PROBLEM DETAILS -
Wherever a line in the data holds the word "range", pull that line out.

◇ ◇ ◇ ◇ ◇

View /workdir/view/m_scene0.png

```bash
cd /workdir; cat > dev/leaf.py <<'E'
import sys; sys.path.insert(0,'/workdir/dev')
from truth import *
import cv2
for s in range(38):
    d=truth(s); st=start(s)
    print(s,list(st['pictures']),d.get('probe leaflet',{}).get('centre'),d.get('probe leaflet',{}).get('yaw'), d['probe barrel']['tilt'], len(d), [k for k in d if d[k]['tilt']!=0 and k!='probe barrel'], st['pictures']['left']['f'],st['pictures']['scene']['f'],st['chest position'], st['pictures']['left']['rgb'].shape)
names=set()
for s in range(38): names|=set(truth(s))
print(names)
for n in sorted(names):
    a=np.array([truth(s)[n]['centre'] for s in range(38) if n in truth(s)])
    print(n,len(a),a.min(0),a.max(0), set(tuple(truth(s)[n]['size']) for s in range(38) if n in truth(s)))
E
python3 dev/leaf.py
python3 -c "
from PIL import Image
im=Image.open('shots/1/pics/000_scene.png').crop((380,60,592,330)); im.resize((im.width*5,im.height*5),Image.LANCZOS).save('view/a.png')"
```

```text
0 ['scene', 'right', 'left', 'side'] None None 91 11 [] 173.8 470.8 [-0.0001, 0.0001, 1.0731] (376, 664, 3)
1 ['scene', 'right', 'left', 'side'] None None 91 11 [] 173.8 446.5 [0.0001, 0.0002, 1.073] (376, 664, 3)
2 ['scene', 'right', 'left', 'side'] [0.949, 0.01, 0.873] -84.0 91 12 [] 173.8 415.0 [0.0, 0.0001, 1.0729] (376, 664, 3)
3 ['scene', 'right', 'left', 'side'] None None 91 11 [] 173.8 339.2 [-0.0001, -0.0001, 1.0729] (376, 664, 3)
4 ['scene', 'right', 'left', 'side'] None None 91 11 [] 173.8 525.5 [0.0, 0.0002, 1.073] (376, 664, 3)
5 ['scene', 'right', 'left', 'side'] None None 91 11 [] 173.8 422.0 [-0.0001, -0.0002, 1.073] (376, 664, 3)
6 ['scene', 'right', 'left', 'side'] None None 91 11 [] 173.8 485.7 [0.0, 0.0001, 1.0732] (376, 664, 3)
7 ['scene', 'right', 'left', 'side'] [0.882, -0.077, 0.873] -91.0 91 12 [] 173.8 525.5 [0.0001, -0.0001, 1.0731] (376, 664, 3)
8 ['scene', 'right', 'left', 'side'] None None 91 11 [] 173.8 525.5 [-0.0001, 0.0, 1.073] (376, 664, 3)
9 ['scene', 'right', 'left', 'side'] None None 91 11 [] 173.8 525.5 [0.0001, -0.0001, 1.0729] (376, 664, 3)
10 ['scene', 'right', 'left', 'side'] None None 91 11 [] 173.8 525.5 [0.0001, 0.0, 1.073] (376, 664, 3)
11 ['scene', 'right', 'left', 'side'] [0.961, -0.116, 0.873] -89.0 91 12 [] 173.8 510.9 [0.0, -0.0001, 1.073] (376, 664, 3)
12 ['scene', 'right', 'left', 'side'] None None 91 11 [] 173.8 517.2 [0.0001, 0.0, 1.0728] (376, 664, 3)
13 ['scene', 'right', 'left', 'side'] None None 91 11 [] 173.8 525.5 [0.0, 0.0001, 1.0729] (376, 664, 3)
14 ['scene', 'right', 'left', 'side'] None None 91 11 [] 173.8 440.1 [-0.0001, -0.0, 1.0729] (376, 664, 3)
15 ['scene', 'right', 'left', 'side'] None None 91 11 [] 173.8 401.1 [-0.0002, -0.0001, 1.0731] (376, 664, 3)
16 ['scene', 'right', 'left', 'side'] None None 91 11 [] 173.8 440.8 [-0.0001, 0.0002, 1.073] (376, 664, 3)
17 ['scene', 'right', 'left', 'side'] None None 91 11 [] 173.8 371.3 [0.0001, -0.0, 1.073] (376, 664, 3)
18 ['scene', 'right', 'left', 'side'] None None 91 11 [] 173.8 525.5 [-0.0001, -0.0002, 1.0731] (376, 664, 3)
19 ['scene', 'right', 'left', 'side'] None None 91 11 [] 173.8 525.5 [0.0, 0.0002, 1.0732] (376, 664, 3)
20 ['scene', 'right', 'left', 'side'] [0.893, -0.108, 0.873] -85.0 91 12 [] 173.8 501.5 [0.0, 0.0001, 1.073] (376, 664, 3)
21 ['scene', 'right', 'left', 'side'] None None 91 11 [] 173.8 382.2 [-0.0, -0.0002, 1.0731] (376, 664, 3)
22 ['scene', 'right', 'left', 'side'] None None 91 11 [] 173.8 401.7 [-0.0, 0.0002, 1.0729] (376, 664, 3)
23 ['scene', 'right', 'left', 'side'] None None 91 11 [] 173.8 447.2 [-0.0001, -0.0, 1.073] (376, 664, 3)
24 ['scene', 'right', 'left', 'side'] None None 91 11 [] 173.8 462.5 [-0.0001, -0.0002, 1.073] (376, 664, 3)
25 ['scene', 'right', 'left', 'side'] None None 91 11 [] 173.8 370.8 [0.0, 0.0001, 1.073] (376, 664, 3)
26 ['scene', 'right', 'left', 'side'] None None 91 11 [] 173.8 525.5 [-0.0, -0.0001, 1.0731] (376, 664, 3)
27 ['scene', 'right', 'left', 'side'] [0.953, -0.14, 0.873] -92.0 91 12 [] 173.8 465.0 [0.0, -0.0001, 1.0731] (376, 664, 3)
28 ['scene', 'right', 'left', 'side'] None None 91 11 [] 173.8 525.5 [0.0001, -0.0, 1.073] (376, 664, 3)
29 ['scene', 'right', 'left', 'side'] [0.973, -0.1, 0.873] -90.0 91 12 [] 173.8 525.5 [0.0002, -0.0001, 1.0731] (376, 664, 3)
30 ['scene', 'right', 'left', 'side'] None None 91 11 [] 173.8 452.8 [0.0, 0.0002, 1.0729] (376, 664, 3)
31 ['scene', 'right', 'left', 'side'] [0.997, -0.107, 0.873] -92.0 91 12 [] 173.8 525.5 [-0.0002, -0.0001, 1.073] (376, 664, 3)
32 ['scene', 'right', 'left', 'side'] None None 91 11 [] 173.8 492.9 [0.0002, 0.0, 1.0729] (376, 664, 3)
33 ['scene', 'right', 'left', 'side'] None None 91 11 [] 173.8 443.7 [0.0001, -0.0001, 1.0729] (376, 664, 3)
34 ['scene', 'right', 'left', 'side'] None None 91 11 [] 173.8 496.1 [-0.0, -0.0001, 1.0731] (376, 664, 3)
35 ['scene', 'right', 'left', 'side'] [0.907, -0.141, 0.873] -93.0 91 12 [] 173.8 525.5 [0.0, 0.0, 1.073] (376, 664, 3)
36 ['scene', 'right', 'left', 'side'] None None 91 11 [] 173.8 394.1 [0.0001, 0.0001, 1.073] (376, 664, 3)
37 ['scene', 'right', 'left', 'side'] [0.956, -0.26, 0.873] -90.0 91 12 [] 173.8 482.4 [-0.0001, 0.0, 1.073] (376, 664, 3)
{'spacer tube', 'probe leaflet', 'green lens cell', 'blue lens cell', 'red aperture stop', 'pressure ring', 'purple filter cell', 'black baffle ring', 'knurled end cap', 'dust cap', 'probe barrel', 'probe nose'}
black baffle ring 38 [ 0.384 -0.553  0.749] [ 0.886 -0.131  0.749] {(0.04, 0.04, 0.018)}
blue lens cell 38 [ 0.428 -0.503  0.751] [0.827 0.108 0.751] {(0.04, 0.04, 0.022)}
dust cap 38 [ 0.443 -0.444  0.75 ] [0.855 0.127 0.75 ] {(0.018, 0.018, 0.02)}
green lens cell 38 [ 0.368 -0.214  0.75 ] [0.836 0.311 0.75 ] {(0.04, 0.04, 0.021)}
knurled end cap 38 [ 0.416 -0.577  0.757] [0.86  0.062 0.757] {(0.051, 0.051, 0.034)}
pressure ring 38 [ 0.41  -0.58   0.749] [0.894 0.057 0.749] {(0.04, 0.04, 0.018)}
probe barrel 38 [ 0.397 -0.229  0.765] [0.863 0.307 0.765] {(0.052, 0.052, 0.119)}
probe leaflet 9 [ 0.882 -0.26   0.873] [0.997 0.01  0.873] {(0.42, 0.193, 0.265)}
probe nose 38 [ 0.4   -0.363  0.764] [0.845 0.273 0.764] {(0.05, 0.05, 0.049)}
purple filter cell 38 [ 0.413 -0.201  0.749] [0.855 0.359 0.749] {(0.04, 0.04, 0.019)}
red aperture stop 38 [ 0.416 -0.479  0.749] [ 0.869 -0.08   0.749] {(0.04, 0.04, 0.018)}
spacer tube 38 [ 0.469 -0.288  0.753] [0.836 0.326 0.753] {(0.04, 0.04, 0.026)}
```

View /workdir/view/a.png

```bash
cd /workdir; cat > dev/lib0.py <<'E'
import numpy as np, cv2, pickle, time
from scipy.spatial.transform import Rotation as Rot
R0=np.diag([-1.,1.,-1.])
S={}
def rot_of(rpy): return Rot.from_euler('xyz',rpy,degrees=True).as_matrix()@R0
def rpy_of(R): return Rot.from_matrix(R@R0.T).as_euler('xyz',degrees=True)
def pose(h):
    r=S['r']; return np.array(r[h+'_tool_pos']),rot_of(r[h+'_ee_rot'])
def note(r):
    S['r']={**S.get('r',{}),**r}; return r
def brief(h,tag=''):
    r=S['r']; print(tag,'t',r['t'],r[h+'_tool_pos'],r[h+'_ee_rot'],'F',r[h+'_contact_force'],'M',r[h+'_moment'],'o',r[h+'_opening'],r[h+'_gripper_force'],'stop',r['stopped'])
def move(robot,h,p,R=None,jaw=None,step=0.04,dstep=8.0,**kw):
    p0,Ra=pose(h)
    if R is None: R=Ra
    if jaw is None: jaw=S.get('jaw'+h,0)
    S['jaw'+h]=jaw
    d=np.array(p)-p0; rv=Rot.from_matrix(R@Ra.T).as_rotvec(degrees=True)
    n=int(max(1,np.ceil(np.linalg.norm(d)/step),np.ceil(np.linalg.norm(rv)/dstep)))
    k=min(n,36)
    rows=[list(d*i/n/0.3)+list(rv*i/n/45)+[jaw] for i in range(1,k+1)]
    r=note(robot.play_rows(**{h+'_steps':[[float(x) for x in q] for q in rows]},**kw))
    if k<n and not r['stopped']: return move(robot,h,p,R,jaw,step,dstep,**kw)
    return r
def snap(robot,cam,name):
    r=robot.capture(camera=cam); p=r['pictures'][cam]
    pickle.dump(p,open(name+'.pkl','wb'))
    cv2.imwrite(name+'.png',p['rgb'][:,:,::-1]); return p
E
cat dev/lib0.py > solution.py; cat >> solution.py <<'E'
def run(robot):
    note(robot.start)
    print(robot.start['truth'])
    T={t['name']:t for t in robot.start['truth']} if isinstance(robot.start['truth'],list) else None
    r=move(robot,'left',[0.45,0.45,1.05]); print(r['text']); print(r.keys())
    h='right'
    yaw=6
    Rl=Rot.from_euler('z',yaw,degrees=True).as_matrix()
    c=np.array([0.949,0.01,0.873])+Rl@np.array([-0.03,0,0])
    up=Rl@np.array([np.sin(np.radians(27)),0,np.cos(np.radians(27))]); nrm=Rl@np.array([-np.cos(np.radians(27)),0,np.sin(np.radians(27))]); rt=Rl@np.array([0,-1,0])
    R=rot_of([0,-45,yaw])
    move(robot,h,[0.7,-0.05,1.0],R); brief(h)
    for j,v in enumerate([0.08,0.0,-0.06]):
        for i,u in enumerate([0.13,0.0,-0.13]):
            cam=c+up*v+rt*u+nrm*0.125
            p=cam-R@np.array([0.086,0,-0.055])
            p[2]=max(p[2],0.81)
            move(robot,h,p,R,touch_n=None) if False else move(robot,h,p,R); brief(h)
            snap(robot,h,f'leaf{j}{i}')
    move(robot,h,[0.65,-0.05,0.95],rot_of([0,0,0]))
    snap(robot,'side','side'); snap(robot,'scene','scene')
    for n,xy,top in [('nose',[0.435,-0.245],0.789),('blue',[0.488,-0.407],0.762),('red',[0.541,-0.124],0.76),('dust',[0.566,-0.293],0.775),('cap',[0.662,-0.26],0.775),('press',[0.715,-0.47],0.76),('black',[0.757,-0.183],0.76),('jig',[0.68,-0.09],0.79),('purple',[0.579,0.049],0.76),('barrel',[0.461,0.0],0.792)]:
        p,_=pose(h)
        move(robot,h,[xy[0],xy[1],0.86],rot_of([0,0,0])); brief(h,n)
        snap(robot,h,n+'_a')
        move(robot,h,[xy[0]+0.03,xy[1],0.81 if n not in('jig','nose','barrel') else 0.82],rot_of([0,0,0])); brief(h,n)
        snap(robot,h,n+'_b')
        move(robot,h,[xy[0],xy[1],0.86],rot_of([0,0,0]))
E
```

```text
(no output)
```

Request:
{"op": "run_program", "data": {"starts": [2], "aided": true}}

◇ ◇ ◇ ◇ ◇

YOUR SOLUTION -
for s in range(38):
for s in range(38): names|=set(truth(s))
    a=np.array([truth(s)[n]['centre'] for s in range(38) if n in truth(s)])
    print(n,len(a),a.min(0),a.max(0), set(tuple(truth(s)[n]['size']) for s in range(38) if n in truth(s)))
    rows=[list(d*i/n/0.3)+list(rv*i/n/45)+[jaw] for i in range(1,k+1)]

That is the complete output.